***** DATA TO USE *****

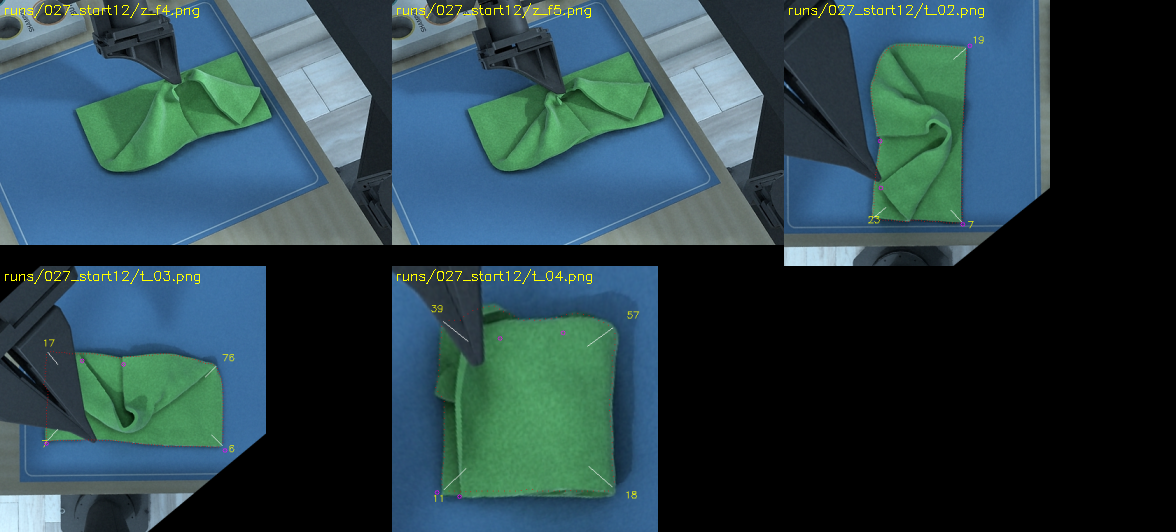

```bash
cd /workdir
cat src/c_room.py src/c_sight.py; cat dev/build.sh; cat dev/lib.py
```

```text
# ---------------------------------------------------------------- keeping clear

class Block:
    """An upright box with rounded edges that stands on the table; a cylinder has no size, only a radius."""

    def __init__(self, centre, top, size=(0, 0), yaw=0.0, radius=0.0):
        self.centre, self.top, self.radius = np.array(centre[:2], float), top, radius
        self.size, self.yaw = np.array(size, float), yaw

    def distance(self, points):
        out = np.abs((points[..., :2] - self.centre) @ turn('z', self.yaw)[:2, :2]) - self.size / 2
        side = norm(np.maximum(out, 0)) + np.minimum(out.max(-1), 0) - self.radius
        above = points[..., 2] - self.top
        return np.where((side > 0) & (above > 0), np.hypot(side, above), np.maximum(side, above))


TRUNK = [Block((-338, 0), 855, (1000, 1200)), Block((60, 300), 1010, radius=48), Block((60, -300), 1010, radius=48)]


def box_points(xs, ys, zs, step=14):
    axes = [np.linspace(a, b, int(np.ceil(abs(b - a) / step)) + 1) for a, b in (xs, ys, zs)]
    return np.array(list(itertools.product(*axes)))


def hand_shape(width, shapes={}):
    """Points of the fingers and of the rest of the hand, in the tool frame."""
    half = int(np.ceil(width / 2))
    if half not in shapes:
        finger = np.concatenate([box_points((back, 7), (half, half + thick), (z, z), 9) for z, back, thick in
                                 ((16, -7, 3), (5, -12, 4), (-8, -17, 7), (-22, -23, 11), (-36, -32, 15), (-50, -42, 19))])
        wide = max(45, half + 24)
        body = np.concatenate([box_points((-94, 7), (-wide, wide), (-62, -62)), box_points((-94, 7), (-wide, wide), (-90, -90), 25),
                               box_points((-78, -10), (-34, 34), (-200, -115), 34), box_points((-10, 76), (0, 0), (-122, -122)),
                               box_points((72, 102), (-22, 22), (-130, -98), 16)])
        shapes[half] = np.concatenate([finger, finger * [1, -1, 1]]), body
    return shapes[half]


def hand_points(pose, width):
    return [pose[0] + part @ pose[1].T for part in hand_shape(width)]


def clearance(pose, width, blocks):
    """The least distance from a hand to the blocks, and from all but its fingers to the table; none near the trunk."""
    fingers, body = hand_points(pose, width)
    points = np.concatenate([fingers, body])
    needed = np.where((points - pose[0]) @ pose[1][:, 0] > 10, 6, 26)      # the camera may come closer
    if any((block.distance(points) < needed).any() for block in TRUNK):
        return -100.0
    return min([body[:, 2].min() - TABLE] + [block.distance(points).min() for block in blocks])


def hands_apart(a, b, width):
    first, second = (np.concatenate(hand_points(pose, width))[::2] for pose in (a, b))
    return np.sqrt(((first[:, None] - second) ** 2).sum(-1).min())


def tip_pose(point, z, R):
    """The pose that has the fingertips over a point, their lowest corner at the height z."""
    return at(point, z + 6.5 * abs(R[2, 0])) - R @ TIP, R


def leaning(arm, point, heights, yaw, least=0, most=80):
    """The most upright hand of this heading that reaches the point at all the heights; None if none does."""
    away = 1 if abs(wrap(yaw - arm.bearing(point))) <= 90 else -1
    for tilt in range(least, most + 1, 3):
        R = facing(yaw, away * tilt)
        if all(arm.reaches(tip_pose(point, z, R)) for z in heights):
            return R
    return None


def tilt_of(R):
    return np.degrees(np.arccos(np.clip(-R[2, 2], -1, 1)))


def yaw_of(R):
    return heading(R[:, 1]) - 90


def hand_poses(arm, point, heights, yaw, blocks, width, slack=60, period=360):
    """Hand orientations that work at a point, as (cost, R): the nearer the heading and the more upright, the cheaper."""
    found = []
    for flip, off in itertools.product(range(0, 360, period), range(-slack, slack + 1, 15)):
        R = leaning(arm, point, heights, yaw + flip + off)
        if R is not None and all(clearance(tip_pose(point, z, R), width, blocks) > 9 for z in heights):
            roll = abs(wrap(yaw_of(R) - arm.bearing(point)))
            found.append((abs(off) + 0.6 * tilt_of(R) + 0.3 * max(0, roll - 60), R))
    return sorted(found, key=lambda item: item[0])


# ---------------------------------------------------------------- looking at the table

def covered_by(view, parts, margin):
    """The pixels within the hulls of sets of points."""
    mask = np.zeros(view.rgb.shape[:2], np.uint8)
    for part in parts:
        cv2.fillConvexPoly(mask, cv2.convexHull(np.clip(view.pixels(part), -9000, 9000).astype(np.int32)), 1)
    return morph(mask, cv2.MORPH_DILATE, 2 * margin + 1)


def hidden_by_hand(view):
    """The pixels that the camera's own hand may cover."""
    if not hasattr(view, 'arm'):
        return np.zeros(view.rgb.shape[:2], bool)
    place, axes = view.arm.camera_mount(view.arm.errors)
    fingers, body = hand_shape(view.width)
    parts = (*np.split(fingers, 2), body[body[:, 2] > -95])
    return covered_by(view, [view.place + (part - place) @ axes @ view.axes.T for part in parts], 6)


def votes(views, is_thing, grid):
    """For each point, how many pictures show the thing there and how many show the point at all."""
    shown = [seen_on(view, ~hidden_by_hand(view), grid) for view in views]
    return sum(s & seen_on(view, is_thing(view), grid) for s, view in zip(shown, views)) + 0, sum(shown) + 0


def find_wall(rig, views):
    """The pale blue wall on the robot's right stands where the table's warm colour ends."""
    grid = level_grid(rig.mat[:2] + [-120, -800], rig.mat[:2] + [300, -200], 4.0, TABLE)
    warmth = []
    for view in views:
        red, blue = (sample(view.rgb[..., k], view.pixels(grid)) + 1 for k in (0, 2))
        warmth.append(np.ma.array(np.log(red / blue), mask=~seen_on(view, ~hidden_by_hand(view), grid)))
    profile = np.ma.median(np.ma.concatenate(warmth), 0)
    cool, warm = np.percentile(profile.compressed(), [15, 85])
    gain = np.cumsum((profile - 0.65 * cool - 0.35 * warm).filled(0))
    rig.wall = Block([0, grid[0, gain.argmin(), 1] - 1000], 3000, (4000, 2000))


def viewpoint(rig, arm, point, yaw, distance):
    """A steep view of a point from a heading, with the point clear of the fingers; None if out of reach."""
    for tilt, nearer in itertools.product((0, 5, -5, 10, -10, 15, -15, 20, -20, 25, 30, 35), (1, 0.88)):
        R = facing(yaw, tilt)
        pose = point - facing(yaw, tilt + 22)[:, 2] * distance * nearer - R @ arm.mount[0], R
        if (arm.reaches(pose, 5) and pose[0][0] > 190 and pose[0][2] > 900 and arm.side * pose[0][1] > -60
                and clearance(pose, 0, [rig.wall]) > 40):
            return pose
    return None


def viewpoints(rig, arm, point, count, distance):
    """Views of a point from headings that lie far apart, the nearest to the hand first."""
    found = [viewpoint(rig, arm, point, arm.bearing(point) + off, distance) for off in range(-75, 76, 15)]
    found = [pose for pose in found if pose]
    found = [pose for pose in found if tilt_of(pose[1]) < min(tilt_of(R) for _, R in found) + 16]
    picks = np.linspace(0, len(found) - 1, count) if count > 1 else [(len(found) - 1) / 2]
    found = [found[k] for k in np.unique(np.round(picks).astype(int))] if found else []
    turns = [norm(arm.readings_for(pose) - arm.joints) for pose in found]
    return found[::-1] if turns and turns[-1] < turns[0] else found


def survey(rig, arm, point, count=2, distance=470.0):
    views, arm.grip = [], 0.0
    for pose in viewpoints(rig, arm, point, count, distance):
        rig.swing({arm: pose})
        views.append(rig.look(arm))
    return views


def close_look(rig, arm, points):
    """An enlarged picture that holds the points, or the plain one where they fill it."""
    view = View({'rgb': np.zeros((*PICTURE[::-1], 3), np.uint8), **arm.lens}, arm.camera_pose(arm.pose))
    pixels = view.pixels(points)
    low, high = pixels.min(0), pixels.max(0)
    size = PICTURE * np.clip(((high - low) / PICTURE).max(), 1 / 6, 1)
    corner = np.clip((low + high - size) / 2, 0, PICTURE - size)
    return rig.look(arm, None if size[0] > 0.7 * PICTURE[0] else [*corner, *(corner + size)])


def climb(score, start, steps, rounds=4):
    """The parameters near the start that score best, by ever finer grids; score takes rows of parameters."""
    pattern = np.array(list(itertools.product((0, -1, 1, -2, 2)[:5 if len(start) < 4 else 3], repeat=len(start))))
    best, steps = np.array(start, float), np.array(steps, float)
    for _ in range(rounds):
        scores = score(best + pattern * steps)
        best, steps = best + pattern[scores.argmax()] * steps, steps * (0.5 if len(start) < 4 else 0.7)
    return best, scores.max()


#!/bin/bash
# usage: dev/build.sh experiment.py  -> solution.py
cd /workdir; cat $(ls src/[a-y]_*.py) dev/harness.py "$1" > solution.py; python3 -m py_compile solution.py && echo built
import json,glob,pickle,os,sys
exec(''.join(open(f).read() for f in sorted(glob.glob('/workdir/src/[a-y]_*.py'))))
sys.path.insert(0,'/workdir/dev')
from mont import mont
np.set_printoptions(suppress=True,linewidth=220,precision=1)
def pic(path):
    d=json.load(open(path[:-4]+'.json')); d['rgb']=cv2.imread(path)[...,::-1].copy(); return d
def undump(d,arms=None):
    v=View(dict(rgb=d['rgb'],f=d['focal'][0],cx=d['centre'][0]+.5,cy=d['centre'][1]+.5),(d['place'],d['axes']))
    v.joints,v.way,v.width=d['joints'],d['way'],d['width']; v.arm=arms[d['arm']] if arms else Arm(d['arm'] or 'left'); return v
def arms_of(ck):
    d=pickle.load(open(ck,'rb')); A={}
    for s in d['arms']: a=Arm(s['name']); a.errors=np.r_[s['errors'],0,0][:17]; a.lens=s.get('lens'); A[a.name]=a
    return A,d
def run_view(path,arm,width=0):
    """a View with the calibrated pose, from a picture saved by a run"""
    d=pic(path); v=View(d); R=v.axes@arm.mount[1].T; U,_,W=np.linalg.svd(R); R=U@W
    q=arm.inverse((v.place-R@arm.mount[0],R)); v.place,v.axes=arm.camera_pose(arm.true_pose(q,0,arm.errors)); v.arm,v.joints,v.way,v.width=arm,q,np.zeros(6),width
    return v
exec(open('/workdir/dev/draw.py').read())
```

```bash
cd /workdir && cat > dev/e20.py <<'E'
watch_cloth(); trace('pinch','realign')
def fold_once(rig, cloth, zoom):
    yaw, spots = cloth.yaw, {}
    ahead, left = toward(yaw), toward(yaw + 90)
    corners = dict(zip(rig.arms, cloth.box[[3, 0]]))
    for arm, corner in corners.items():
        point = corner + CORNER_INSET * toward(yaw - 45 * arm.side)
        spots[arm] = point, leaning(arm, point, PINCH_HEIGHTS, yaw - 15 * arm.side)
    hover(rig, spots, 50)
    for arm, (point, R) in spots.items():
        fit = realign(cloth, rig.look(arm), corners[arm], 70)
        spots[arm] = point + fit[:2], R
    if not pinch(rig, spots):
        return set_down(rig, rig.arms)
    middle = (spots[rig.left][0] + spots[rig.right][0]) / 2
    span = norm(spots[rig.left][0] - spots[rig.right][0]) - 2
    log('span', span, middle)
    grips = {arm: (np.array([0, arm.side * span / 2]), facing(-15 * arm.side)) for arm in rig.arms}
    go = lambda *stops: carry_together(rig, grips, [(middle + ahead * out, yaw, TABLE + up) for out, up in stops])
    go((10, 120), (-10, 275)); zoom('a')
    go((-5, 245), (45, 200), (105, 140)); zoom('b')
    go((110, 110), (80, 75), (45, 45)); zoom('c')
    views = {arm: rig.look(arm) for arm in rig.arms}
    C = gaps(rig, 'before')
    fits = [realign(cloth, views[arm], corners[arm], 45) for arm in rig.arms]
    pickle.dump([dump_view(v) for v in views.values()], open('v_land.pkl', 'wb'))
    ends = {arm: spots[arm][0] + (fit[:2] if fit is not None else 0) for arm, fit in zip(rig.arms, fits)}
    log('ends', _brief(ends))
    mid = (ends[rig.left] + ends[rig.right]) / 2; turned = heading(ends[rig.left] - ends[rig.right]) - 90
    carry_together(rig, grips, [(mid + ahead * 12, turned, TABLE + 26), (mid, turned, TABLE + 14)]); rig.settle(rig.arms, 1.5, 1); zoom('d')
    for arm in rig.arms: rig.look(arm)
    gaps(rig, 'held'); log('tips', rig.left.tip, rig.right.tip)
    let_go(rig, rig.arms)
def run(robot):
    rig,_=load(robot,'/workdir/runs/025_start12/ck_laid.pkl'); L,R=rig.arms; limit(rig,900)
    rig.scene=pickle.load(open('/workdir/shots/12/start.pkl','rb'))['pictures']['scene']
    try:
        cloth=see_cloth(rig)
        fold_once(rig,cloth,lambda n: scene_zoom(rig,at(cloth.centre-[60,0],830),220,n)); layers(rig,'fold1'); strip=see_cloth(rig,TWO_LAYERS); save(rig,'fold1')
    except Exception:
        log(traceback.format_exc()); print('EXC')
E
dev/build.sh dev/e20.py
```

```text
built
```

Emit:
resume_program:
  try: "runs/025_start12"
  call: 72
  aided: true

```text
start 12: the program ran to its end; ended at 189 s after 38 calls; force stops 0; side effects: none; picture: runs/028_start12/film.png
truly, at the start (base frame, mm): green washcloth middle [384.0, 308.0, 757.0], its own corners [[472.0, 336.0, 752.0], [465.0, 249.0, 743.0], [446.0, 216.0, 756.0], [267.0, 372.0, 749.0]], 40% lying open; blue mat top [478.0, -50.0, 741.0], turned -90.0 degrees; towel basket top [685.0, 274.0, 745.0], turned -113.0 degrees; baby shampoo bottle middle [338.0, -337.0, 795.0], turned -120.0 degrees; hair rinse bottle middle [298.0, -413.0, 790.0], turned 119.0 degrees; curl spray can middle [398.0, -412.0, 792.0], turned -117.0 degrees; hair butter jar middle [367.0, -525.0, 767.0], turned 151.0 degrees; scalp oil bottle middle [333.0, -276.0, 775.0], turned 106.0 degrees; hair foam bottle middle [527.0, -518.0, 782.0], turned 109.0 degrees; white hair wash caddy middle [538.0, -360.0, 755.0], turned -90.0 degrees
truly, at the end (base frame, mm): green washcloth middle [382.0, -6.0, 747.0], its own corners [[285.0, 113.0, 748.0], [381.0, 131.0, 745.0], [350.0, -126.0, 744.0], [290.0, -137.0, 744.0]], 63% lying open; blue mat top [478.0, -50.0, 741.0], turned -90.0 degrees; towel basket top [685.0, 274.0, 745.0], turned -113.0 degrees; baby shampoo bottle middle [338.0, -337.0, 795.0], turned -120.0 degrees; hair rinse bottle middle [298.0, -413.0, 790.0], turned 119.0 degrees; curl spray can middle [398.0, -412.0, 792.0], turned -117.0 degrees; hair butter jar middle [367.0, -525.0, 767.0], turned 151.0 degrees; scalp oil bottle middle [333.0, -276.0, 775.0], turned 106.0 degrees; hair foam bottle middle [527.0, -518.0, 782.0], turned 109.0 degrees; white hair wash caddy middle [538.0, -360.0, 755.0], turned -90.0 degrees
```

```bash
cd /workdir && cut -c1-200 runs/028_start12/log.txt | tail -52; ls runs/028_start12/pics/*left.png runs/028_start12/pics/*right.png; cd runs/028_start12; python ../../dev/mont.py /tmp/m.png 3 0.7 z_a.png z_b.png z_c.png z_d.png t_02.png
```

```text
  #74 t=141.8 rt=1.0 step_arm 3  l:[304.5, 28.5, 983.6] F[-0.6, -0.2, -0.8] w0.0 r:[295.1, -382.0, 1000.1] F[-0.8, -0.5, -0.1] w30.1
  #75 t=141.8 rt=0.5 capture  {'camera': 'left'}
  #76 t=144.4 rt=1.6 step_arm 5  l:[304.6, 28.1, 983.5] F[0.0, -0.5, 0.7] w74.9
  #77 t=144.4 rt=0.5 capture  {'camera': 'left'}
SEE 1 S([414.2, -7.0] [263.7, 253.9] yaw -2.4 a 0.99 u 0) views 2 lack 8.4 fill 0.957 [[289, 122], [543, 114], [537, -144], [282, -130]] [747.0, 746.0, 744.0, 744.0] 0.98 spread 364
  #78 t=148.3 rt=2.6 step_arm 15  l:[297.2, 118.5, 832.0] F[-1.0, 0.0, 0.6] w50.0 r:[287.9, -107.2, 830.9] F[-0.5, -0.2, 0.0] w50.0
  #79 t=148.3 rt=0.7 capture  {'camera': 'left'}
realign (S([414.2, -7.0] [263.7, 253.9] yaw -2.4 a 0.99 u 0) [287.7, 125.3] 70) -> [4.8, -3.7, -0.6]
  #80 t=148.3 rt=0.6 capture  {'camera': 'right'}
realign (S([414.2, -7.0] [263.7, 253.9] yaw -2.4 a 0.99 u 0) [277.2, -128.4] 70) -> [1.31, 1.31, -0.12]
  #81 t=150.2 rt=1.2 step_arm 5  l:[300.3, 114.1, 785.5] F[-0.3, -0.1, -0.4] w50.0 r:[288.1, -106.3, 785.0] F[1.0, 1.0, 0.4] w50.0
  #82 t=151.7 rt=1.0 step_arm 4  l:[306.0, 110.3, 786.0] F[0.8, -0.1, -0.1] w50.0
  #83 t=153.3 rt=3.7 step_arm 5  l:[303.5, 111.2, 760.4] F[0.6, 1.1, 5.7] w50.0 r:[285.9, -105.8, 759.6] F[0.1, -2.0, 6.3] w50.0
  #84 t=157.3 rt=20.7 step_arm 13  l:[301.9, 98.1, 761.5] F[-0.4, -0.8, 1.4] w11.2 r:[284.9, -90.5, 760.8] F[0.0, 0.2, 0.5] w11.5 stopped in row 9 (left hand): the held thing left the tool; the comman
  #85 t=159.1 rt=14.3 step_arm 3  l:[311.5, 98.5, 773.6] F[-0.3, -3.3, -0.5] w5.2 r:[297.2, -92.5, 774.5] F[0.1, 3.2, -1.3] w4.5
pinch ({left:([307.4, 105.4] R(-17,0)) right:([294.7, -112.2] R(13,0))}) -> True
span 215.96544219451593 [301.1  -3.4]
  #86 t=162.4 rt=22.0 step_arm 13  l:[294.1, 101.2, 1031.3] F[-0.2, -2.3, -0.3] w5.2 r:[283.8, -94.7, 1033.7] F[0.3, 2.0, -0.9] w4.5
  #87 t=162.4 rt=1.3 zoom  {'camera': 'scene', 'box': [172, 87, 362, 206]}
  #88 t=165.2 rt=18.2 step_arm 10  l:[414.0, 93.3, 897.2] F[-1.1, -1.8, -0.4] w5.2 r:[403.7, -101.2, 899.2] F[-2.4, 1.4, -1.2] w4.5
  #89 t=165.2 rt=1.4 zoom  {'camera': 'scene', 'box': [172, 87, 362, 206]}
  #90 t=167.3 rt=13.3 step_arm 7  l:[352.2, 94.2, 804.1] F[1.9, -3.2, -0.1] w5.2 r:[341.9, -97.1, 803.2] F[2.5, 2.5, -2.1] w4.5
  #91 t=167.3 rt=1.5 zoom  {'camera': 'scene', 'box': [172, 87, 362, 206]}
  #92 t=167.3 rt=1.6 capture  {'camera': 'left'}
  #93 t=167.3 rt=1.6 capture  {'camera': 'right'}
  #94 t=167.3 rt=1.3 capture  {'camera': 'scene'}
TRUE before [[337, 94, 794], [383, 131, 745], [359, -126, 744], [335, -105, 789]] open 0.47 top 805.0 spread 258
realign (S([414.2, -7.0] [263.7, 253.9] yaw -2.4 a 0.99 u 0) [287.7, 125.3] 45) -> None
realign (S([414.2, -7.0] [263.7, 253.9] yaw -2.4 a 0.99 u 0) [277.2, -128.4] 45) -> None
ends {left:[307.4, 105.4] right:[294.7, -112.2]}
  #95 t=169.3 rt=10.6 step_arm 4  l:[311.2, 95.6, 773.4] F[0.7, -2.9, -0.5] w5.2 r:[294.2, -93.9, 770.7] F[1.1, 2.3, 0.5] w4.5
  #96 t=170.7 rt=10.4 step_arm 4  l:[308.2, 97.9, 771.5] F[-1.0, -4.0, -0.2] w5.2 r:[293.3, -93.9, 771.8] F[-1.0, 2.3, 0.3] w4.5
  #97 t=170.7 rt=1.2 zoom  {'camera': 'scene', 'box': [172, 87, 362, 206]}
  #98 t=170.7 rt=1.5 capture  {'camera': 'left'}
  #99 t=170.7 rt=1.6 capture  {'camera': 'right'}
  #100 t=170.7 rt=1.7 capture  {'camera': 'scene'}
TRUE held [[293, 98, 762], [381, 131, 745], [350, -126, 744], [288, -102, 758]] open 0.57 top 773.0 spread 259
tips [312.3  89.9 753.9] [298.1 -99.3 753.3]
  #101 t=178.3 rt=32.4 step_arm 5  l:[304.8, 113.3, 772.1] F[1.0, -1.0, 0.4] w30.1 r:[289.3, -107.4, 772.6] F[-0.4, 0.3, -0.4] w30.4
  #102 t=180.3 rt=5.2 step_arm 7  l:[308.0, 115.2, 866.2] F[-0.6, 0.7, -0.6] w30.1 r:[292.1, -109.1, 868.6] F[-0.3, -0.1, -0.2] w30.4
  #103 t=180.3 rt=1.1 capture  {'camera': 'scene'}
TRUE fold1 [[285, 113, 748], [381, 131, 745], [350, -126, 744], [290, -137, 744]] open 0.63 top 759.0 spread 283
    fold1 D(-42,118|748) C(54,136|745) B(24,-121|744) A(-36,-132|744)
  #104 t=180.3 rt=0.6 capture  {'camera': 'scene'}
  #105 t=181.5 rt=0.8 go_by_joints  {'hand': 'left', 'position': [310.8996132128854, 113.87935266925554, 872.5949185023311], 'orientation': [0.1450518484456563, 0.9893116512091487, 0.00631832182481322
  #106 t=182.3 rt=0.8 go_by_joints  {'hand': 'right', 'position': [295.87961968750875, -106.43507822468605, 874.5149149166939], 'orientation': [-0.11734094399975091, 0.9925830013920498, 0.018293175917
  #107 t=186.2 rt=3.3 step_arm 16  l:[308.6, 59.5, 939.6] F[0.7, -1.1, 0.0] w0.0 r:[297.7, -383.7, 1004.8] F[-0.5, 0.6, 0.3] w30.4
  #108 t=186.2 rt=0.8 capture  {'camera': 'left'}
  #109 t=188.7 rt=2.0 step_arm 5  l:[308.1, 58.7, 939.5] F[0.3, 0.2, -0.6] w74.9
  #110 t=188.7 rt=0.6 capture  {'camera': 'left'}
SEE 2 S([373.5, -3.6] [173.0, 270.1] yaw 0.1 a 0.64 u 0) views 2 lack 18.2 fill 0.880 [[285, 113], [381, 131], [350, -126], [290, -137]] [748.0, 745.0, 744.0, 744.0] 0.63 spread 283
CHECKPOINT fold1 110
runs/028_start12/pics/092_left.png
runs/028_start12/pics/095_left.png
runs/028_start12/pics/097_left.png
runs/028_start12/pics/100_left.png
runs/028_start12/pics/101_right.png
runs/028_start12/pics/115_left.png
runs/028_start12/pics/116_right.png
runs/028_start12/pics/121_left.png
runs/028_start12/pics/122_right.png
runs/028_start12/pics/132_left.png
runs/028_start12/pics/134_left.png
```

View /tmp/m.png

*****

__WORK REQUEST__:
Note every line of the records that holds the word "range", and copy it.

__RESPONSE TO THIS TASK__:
    for tilt in range(least, most + 1, 3):
    for flip, off in itertools.product(range(0, 360, period), range(-slack, slack + 1, 15)):
    found = [viewpoint(rig, arm, point, arm.bearing(point) + off, distance) for off in range(-75, 76, 15)]
    for _ in range(rounds):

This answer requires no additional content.